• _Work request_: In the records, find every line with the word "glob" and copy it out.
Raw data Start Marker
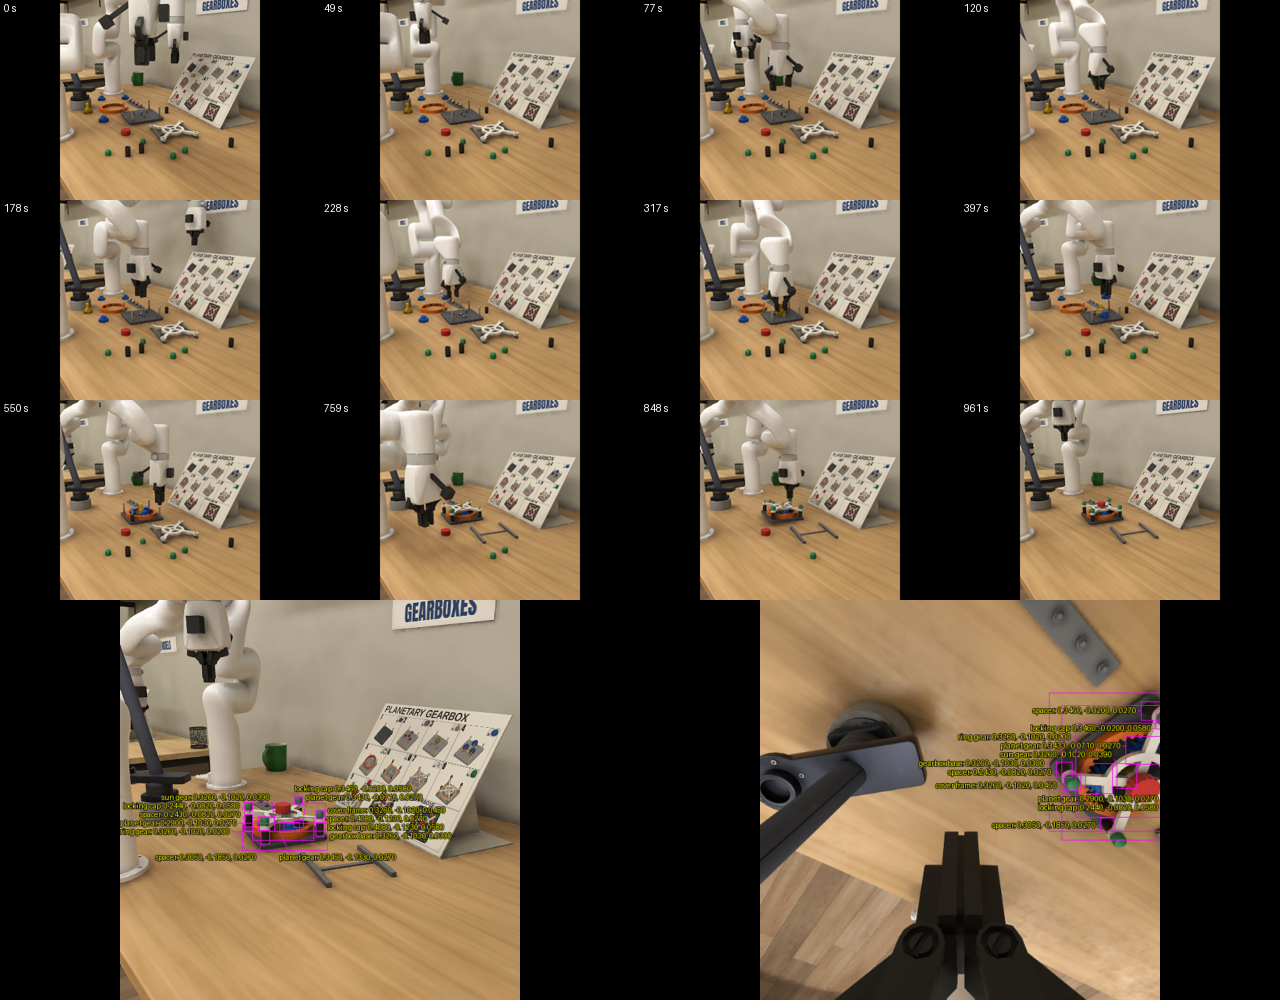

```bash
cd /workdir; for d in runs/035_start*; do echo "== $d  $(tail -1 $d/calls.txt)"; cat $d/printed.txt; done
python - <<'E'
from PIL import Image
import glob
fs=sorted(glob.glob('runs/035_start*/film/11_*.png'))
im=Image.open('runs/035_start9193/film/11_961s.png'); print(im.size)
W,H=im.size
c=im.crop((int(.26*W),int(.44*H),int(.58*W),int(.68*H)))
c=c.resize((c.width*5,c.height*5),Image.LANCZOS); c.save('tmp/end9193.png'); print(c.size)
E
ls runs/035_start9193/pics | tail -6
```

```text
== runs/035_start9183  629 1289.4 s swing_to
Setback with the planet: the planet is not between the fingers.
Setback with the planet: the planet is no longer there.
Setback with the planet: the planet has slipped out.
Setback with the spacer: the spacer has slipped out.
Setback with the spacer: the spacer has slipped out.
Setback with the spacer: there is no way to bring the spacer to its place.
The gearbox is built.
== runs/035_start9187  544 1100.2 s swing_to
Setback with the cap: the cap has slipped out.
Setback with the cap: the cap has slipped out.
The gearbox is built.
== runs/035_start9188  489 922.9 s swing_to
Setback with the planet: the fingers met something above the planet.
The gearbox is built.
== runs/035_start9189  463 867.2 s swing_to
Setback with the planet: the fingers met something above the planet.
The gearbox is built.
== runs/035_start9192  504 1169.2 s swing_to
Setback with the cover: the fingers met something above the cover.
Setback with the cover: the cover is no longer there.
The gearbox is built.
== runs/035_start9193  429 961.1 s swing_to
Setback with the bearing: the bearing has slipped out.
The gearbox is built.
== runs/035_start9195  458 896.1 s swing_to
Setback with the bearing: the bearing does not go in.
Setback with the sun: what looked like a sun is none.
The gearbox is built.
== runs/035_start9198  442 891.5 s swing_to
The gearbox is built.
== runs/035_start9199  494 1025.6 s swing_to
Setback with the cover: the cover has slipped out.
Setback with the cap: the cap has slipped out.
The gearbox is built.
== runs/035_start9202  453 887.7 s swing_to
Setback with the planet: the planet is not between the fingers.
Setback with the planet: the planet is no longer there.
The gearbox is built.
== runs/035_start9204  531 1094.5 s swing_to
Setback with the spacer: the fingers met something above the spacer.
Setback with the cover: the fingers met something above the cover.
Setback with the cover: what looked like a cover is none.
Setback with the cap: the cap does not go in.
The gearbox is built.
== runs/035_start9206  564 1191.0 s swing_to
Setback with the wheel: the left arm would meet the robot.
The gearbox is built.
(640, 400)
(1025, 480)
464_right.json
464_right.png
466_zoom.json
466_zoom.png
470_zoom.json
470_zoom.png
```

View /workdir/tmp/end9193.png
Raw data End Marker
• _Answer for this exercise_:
import glob
fs=sorted(glob.glob('runs/035_start*/film/11_*.png'))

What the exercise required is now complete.